Следующее упоминание относится к его участию в шевоше (англ. Chevauchée) 1356 года, возглавляемого Генри Гросмонтом, 1-м герцогом Ланкастерским. Шевоше был нацелен на Нормандию, и был спланирован как диверсионная кампания, с целью привлечь на север армию короля Иоанна II Французского, и позволить Эдуарду Чёрному Принцу вступить в известную битву при Пуатье[2]. После этого Роберт Ноллес присоединился к армии Филлипа Наваррского, брата короля Карла II Наваррского, удерживавшего столицу в кампании 1358 года против дофина[3].

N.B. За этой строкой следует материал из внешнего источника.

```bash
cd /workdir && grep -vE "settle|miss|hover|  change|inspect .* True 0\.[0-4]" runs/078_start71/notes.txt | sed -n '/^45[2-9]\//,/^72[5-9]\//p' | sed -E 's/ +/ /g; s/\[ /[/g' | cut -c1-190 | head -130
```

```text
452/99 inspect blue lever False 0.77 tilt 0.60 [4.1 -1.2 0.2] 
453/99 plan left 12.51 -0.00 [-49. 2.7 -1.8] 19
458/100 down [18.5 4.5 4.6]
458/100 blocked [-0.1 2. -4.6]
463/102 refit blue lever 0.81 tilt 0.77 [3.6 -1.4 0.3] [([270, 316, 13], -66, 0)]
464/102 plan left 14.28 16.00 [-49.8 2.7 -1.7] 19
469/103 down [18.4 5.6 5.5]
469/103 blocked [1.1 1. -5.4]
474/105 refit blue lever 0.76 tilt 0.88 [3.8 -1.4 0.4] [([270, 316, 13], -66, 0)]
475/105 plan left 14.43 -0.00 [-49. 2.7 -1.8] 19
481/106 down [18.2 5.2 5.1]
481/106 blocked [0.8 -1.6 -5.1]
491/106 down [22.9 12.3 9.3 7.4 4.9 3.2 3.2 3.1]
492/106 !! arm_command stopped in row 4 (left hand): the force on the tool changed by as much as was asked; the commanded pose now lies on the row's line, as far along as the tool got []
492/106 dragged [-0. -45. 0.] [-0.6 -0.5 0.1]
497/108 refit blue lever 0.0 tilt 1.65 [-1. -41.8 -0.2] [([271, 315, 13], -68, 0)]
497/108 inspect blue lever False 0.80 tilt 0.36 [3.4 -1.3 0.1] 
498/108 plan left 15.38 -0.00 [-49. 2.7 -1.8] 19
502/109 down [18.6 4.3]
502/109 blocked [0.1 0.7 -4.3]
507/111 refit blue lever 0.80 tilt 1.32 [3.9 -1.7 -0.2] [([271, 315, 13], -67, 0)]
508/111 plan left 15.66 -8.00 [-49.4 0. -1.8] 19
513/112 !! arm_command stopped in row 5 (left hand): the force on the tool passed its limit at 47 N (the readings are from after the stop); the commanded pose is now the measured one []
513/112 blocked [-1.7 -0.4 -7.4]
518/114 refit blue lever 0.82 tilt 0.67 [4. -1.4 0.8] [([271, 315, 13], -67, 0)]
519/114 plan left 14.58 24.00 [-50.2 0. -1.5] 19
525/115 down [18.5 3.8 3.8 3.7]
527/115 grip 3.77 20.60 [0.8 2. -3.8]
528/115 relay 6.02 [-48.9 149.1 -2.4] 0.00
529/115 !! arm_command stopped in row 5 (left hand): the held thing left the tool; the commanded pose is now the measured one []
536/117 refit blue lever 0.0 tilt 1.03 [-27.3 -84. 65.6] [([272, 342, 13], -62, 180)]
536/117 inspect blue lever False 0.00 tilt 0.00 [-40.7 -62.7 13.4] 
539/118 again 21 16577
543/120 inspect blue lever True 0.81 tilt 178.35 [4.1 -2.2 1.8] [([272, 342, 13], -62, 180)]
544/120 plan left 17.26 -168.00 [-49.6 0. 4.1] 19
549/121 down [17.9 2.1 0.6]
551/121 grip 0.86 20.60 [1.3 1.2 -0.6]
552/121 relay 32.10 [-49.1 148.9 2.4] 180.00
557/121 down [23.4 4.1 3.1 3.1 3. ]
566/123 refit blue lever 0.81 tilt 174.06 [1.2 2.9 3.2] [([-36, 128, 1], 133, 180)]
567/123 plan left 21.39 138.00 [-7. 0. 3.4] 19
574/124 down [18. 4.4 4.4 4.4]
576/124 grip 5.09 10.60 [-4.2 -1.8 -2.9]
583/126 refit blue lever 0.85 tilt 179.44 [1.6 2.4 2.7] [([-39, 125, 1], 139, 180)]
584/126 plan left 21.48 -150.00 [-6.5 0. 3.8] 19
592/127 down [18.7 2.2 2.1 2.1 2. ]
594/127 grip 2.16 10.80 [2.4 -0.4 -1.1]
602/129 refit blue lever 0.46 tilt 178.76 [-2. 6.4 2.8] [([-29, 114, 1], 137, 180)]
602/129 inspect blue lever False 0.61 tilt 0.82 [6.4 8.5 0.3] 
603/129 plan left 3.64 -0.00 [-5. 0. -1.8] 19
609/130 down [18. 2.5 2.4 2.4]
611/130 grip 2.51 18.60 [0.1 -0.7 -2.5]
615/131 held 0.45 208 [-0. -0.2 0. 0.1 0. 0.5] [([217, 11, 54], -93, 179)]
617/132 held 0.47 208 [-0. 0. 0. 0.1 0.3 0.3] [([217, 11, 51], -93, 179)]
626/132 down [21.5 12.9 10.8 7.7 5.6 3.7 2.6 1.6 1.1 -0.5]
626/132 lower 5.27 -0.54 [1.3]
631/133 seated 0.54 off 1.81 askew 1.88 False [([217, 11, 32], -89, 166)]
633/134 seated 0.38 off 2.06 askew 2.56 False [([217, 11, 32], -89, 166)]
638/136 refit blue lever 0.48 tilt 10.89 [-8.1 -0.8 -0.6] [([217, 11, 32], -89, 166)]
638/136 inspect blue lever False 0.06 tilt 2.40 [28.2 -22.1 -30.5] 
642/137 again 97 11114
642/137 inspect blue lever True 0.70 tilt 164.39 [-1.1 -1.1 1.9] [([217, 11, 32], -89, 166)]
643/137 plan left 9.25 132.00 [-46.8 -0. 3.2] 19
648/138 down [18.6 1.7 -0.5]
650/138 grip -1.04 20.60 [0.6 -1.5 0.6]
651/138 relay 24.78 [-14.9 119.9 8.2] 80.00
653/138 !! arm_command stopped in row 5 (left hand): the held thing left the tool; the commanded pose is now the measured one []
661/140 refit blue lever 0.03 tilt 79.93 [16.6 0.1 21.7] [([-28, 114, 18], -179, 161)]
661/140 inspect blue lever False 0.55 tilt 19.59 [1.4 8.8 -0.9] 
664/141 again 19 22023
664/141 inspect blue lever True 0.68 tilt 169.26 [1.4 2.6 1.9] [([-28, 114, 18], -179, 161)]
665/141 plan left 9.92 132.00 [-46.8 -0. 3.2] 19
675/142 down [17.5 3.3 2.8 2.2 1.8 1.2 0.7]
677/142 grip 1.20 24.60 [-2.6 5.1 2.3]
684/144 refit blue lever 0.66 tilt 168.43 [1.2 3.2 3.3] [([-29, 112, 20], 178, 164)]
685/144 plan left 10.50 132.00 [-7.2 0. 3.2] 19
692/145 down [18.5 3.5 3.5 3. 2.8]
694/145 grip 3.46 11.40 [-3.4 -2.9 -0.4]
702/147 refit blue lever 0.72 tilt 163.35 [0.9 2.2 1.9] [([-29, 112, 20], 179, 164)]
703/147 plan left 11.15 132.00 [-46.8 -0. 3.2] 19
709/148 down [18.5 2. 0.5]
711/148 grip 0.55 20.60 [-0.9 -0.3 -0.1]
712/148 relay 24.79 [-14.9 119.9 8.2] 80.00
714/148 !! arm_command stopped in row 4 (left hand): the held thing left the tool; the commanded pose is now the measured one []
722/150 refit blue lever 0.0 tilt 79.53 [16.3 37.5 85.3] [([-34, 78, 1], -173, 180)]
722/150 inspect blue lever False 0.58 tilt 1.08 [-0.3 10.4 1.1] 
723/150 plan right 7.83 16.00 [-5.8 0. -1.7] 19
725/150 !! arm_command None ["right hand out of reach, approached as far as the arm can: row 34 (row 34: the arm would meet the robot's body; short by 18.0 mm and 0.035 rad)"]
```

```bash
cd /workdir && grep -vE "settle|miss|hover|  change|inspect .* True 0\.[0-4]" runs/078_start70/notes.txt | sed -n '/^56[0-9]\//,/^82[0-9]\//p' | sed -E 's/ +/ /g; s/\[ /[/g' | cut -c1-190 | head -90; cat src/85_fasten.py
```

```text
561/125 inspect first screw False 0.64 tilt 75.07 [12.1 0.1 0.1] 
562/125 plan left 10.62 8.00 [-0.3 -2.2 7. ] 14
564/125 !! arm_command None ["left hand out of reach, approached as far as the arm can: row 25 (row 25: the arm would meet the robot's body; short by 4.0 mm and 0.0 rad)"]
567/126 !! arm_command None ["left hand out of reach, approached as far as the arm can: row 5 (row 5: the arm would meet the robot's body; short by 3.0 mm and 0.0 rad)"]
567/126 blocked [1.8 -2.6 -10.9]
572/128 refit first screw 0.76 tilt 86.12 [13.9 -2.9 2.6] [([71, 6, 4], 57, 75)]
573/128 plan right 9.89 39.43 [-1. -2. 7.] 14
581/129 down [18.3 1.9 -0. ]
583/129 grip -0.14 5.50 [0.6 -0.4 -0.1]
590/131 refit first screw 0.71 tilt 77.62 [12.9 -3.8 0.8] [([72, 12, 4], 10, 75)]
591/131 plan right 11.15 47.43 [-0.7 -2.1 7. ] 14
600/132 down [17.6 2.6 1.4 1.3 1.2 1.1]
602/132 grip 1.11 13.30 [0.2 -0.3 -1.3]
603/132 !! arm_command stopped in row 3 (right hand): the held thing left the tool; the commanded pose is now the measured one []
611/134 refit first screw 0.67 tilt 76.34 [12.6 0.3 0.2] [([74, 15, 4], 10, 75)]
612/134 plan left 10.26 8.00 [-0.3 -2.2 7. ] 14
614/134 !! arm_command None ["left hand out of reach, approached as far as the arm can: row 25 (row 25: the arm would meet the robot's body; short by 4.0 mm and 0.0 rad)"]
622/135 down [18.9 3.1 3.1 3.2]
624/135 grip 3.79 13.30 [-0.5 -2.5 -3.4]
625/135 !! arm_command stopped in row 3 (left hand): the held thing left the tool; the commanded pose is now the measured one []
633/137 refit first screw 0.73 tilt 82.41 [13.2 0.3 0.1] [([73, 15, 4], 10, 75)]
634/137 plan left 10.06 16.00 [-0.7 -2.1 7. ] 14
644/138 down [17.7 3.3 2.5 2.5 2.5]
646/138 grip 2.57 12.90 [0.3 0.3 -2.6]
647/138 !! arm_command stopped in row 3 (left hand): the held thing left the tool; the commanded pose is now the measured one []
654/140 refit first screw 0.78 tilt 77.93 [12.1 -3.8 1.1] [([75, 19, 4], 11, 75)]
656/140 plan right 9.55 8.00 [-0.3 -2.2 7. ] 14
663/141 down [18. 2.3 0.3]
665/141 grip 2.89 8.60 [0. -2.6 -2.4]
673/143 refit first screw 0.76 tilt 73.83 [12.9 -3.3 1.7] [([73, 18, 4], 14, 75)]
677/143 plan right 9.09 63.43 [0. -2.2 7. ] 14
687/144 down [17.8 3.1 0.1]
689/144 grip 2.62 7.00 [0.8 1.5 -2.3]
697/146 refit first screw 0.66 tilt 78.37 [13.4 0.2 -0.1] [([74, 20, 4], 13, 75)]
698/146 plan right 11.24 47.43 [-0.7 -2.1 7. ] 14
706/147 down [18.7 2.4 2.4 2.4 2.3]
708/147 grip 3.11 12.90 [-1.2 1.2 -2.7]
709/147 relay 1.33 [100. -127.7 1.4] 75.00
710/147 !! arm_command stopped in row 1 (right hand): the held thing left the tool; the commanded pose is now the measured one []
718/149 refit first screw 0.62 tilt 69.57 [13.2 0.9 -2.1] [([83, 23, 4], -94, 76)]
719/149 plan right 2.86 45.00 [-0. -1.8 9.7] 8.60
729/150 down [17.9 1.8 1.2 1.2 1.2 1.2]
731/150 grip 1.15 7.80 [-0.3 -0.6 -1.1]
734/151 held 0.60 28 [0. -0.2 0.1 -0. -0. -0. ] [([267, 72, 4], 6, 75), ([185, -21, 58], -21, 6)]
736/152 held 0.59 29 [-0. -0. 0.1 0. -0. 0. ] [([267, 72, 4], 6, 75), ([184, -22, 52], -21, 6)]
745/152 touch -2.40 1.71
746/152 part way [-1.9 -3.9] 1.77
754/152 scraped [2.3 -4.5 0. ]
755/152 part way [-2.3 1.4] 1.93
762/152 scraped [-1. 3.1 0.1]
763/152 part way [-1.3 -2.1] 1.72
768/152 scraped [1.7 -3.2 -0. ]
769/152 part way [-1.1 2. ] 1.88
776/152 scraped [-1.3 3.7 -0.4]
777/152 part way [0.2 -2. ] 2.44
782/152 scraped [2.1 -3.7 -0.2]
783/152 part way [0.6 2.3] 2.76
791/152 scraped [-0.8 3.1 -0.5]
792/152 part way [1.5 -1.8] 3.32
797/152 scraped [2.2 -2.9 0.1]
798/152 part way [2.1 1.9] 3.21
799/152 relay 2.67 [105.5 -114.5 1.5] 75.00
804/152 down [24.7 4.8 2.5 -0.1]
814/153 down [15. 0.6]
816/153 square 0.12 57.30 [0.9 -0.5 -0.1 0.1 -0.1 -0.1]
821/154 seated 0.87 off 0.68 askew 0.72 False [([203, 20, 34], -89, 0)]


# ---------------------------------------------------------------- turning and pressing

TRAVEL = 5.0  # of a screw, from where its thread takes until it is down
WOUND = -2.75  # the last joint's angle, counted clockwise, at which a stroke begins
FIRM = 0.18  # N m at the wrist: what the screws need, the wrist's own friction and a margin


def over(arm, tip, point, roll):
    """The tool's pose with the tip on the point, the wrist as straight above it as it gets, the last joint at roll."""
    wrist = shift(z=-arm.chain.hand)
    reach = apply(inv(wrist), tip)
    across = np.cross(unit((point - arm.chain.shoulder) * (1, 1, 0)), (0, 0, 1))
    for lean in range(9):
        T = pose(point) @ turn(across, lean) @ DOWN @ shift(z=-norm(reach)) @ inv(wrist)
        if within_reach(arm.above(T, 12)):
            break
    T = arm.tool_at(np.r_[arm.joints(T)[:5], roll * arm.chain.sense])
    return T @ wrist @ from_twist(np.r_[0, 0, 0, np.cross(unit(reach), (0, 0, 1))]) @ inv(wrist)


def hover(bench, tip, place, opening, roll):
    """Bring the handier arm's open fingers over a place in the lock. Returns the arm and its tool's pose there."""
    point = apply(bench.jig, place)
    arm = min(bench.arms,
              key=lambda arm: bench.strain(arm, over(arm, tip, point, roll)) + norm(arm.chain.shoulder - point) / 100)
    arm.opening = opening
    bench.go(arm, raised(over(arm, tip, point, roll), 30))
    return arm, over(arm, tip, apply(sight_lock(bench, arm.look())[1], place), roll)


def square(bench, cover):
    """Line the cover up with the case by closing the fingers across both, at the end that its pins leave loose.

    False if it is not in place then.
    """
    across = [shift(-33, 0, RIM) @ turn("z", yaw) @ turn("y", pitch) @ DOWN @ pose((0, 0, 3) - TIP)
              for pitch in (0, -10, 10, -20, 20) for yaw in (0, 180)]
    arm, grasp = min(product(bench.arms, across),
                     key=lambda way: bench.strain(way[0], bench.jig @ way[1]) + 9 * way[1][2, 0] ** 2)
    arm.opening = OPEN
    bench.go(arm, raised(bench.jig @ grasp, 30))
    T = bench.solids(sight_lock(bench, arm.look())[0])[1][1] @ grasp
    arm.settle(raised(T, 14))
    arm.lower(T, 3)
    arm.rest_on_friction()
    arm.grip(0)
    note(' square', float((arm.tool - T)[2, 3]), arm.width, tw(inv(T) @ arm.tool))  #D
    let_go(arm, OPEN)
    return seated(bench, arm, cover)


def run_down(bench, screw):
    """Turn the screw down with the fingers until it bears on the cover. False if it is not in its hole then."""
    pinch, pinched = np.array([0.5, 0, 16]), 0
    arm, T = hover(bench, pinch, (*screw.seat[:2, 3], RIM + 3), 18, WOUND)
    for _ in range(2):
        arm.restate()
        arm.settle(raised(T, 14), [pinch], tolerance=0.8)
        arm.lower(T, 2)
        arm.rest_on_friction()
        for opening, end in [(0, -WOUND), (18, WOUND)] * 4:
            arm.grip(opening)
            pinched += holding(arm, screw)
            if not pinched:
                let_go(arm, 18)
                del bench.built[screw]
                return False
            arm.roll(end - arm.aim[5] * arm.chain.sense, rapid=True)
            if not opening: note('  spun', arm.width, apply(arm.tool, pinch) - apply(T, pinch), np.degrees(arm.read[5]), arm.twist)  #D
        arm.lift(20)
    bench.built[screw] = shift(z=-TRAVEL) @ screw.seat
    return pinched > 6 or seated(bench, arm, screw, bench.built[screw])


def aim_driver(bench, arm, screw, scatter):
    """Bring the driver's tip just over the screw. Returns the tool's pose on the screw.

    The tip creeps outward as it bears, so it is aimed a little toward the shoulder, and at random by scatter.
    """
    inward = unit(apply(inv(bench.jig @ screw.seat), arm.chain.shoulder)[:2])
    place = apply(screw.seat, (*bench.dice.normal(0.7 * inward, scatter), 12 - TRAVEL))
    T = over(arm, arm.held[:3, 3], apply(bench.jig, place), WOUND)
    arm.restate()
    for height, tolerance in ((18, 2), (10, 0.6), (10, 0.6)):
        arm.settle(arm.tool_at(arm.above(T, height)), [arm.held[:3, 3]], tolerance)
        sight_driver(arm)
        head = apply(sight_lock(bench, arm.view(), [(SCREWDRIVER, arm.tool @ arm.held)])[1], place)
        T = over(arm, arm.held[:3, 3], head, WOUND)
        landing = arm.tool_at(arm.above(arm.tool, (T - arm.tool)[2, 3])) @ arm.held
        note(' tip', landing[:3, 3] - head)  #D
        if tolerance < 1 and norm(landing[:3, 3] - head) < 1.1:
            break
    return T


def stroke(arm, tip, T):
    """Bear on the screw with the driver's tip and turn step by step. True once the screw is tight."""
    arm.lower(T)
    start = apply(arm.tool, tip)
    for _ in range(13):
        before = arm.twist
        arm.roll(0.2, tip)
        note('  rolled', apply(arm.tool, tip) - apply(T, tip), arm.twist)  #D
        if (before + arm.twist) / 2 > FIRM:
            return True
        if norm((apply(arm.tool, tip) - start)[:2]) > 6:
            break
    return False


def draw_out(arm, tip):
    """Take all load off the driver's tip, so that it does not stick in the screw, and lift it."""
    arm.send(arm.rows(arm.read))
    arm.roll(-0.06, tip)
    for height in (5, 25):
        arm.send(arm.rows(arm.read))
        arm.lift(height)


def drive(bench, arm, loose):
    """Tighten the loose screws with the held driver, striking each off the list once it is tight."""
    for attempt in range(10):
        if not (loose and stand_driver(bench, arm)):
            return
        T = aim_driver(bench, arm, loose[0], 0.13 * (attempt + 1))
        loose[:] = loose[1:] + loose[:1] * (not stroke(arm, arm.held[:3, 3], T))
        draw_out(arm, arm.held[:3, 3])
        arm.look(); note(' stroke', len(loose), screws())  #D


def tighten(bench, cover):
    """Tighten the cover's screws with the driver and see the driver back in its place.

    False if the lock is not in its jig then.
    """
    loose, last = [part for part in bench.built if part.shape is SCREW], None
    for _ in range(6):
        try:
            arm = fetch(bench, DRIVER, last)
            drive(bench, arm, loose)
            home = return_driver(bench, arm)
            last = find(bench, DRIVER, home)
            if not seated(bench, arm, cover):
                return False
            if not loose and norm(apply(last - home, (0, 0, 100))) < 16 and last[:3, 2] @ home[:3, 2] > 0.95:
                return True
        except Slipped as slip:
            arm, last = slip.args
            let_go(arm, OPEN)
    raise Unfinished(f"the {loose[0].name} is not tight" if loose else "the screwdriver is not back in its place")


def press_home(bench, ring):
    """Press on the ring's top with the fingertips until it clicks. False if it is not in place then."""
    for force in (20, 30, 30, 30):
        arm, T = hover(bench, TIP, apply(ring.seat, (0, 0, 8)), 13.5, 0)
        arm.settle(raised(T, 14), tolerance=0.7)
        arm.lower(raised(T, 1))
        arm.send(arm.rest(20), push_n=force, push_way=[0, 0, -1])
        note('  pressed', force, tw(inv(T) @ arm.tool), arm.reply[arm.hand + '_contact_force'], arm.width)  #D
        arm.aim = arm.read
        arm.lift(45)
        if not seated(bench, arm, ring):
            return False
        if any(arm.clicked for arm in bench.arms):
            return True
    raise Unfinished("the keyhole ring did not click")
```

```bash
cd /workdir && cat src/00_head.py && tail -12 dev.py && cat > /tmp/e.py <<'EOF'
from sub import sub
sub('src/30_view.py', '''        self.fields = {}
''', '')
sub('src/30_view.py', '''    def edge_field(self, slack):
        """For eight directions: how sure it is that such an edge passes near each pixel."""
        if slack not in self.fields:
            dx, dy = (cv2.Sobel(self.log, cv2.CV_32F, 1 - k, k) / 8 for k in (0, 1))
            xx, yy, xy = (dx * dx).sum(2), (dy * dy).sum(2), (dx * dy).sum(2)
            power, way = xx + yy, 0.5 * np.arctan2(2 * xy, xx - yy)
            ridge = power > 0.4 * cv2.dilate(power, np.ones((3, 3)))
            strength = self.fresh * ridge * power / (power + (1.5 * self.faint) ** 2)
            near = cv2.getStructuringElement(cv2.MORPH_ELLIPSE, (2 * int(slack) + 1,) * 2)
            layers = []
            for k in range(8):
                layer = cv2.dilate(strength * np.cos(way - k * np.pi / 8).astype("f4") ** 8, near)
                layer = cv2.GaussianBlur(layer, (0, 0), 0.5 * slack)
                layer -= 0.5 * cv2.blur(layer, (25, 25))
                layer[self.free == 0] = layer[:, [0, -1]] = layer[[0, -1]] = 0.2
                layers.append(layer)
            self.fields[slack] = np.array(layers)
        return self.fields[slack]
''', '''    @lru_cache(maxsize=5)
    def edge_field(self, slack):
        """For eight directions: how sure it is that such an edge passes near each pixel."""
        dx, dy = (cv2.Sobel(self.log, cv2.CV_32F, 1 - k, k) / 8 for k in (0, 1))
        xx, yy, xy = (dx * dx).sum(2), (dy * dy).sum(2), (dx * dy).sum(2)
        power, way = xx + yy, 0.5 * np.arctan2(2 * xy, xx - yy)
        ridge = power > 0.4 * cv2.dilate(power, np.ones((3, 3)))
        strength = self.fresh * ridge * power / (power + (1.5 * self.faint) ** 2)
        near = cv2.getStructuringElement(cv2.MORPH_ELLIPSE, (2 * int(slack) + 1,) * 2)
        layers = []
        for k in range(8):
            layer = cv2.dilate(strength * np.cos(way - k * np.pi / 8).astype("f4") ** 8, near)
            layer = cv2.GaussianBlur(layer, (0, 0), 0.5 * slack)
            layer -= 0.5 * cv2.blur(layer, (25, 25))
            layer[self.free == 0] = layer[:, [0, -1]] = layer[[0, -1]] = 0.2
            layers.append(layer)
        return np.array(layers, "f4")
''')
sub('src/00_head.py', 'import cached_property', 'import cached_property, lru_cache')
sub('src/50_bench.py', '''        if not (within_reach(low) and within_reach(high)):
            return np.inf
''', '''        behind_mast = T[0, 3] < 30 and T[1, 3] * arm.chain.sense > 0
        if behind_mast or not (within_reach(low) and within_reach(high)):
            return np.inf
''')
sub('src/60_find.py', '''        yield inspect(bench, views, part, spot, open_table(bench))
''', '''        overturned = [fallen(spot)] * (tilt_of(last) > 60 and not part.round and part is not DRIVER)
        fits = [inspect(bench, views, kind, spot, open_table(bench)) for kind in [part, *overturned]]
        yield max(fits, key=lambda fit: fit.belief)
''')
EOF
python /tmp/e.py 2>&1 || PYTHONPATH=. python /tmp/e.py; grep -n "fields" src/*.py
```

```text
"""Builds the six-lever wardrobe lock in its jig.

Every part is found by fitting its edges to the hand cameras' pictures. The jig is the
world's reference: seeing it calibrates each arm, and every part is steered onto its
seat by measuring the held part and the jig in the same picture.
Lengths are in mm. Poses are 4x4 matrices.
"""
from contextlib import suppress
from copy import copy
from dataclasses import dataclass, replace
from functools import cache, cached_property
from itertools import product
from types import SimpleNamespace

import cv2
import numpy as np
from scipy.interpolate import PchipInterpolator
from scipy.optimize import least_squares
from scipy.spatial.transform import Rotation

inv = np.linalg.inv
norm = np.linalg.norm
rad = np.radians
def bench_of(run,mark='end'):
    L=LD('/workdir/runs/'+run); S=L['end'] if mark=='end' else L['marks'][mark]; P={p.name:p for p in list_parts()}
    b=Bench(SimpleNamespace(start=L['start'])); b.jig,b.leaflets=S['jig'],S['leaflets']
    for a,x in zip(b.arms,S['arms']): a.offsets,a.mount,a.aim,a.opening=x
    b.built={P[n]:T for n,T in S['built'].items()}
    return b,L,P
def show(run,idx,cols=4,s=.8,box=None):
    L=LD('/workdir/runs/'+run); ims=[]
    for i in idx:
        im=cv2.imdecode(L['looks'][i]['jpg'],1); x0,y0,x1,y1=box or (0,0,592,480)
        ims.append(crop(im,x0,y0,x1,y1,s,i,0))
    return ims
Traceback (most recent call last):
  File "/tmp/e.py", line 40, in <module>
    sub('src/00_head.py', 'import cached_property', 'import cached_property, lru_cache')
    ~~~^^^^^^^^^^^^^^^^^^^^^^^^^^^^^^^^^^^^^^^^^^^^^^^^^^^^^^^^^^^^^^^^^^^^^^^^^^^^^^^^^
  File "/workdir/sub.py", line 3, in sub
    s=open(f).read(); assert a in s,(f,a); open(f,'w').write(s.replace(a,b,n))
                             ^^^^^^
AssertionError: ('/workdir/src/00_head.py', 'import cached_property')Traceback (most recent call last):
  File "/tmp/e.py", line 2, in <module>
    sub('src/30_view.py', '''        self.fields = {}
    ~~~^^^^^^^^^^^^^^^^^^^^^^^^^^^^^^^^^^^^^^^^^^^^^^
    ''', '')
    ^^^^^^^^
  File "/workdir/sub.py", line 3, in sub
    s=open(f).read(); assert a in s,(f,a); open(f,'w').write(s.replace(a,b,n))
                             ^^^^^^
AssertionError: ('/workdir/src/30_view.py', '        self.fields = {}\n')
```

Осенью 1358 года Роберт Ноллес возглавил Большую Компанию из примерно 3000 англо-гасконцев в долине Луары, и создал гарнизоны в важнейших городах этой области, таких как Шато-Неф. Далее он взял Ниверне, который защищал для Маргариты Мальской известный наёмник Арно де Серволь[4]. В 1359 году Ноллес начинает осаду Осера, павшего спустя два месяца, 10 марта 1359 года. После взятия города Ноллеса посвящают в рыцари. Город был разграблен, и только выплата выкупа спасла Осер от полного разрушения.

В апреле 1359 года Ноллес возвращается в Шато-Неф, чтобы подготовиться к вторжению в долину Роны, совместно с Хью Калвели (англ.). Передовая база была расположена в Понт-дю-Шато (англ.) на реке Алье, откуда и начался поход на Ле-Пюи-ан-Веле. Отряды Ноллеса и Калвели объединились для осады Ле-Пюи-ан-Веле, павшего в 1359 году. При попытке выйти к папскому городу Авиньону путь их войскам преградила армия Томаса де ла Марше, представителя Людовика II де Бурбон. Большинство английских командиров отступили, распустив свои отряды[2].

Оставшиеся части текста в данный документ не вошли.